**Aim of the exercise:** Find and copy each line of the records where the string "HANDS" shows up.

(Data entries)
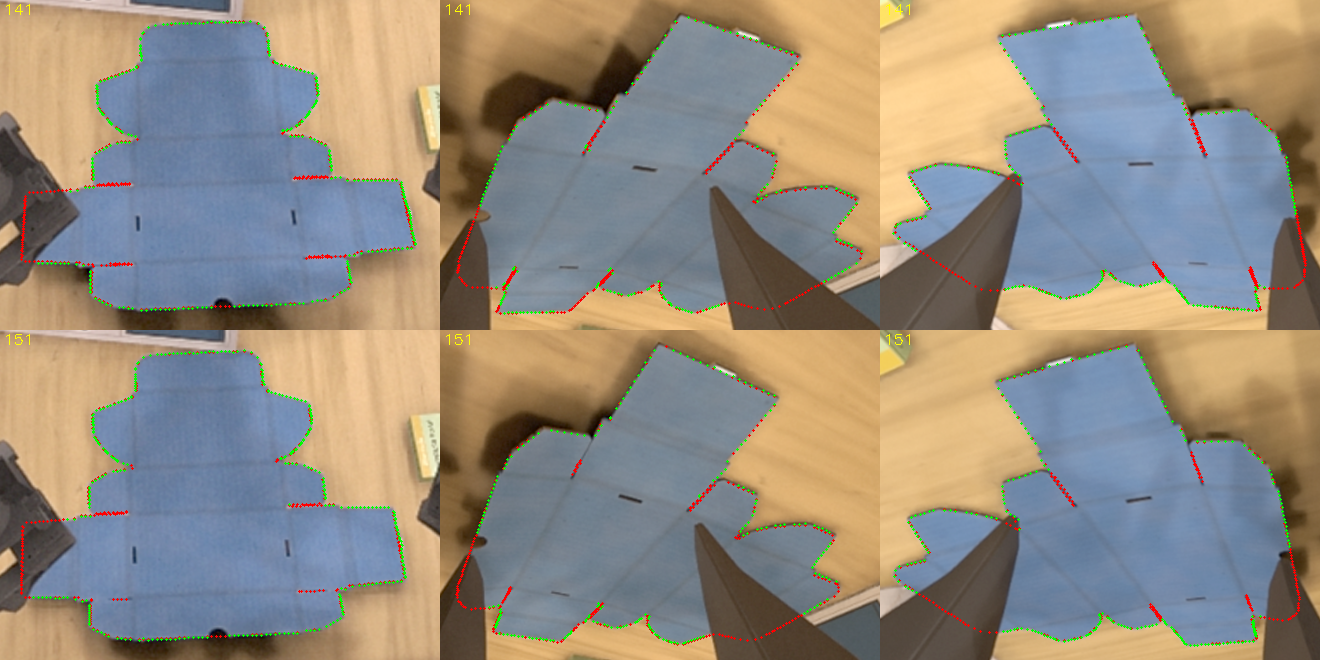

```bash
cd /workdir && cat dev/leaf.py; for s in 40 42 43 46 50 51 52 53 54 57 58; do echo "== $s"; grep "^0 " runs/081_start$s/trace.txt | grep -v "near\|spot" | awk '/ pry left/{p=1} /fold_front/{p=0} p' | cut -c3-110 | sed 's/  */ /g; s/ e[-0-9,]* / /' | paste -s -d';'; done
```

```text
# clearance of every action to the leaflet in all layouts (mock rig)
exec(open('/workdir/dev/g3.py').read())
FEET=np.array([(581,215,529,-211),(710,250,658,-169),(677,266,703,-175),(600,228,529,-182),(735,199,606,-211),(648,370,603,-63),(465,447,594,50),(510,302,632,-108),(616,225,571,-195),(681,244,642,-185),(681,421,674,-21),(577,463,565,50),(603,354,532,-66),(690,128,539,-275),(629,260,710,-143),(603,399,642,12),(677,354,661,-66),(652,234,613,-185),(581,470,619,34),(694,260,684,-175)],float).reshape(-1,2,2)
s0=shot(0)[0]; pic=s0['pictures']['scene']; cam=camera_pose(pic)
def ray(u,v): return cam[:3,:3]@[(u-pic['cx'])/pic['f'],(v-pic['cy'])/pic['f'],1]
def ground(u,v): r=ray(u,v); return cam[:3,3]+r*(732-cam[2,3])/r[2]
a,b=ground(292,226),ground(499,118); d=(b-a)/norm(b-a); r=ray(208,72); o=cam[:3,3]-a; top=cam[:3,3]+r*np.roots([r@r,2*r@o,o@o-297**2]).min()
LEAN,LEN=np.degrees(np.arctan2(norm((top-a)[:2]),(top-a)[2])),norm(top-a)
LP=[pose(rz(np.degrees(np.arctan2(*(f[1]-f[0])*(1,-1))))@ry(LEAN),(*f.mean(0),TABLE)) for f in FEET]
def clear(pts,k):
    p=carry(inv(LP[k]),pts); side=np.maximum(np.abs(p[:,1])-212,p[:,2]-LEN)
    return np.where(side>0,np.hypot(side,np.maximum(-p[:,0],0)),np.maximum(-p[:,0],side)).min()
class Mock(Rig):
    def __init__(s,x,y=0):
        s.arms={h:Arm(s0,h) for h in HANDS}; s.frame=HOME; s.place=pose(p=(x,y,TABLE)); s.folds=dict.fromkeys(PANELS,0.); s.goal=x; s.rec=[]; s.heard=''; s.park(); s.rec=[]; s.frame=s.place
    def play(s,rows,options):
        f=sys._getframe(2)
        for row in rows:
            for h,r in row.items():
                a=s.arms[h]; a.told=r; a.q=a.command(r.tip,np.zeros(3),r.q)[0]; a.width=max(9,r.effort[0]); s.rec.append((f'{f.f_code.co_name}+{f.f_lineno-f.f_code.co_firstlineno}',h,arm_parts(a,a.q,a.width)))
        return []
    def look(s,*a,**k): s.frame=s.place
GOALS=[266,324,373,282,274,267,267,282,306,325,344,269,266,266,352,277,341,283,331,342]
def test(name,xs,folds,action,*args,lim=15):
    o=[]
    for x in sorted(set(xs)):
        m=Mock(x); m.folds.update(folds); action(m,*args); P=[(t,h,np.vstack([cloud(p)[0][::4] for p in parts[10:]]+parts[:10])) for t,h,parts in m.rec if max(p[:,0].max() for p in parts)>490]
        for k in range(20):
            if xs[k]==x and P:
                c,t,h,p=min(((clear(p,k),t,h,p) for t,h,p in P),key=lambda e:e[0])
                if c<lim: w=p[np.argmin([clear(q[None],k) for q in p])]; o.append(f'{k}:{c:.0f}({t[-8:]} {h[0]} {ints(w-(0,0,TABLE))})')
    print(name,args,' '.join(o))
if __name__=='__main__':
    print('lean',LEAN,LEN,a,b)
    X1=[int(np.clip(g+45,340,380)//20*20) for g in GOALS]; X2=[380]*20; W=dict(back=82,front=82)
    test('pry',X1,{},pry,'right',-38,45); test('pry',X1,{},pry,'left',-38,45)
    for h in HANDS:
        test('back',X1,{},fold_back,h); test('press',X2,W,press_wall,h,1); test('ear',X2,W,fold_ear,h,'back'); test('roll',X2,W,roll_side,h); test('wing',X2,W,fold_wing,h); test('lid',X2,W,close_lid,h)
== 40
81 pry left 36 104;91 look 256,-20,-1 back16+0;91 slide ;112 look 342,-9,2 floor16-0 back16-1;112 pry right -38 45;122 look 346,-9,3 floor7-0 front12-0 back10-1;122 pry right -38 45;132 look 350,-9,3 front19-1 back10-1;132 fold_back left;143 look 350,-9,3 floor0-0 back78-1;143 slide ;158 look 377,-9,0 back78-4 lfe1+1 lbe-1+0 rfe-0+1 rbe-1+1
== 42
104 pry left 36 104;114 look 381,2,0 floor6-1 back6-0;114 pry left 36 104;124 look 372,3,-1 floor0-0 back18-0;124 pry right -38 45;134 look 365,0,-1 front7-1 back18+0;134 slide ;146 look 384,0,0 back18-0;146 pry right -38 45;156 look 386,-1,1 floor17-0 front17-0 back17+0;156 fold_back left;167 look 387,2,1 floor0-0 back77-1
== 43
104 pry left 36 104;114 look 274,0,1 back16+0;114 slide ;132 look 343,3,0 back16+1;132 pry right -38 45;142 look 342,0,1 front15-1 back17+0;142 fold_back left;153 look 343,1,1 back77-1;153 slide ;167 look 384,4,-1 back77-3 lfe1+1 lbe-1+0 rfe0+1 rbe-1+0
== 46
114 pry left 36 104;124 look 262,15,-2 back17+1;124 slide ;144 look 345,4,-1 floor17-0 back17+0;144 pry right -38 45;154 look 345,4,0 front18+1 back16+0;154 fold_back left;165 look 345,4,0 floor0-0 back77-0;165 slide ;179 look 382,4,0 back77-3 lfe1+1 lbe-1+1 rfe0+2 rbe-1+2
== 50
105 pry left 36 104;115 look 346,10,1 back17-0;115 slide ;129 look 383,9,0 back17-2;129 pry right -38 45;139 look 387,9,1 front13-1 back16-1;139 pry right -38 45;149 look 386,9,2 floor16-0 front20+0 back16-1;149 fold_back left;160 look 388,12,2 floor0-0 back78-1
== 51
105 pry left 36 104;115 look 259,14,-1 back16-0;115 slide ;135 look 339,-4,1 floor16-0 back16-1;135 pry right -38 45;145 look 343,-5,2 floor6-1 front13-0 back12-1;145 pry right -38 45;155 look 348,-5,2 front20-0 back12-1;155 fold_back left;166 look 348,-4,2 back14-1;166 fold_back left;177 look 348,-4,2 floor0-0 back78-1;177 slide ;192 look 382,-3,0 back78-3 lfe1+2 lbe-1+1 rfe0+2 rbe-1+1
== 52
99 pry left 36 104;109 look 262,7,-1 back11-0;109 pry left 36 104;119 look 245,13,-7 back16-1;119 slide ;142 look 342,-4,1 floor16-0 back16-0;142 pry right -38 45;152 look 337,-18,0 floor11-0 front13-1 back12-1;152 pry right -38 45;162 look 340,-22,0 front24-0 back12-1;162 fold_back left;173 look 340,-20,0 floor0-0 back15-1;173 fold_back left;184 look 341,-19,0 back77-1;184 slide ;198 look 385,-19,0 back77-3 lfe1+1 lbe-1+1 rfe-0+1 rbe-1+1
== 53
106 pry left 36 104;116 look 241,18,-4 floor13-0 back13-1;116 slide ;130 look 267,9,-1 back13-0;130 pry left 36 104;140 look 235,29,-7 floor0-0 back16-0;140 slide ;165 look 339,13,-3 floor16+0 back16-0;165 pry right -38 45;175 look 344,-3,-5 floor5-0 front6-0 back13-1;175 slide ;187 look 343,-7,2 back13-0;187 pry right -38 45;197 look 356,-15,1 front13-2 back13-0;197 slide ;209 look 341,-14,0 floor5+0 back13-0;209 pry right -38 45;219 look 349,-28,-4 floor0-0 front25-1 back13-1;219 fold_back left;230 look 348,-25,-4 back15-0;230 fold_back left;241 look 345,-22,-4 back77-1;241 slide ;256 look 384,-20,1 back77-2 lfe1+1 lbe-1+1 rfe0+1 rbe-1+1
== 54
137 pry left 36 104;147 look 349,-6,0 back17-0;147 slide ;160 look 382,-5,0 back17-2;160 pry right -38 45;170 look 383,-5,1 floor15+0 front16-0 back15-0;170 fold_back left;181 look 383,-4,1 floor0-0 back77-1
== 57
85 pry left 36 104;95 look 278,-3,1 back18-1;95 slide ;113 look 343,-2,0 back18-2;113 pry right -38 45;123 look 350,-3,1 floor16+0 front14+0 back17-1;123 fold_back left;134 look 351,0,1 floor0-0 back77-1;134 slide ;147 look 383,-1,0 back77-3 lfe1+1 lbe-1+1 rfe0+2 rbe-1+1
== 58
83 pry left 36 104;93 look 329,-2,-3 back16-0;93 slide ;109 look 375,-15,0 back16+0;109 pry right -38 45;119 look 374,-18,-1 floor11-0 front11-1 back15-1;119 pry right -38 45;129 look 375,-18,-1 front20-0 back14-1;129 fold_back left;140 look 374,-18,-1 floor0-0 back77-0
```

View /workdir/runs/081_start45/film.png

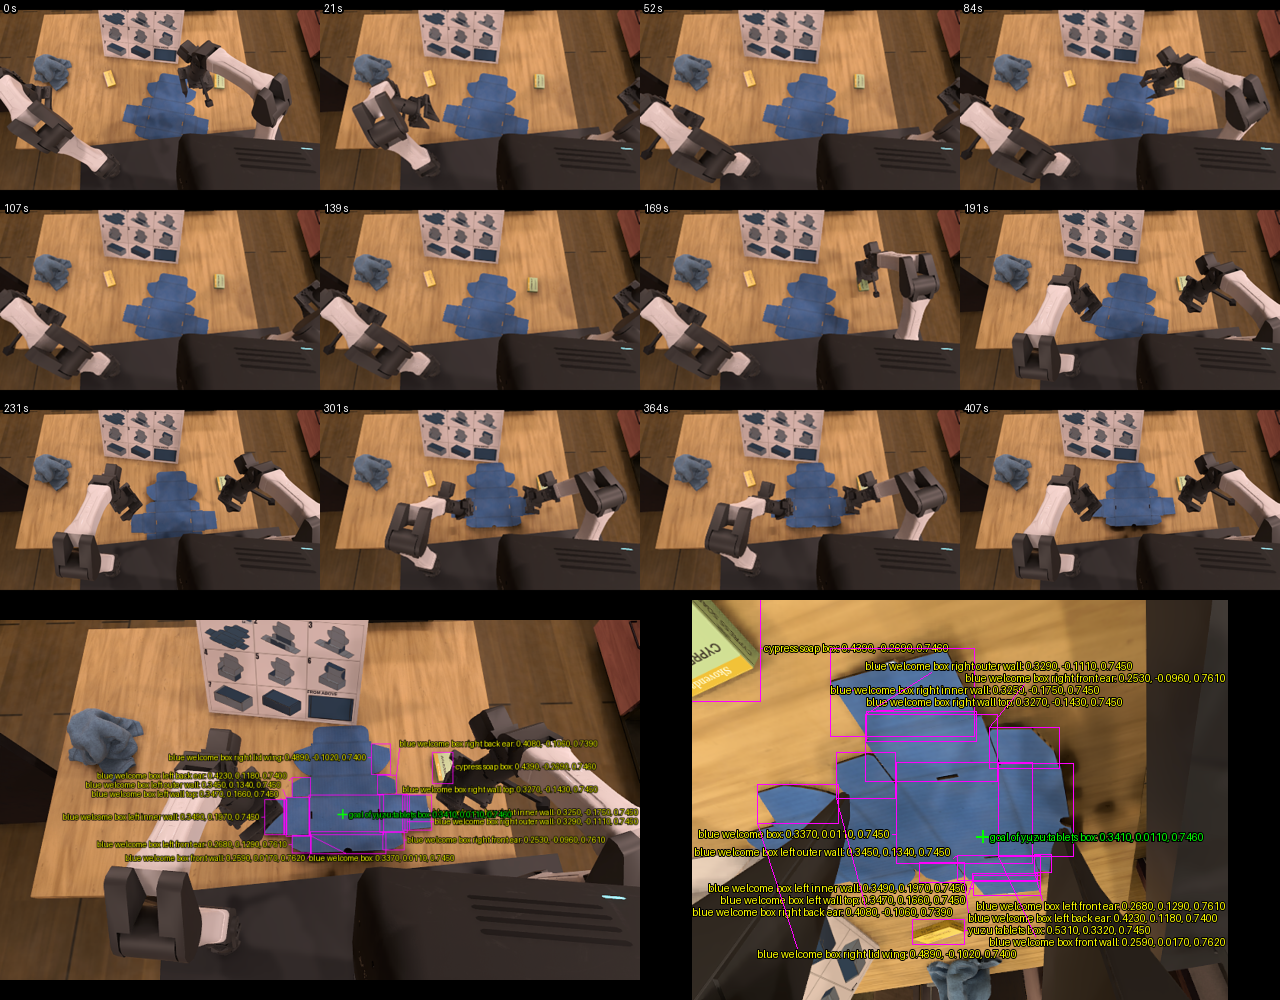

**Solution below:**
        s.arms={h:Arm(s0,h) for h in HANDS}; s.frame=HOME; s.place=pose(p=(x,y,TABLE)); s.folds=dict.fromkeys(PANELS,0.); s.goal=x; s.rec=[]; s.heard=''; s.park(); s.rec=[]; s.frame=s.place
    for h in HANDS:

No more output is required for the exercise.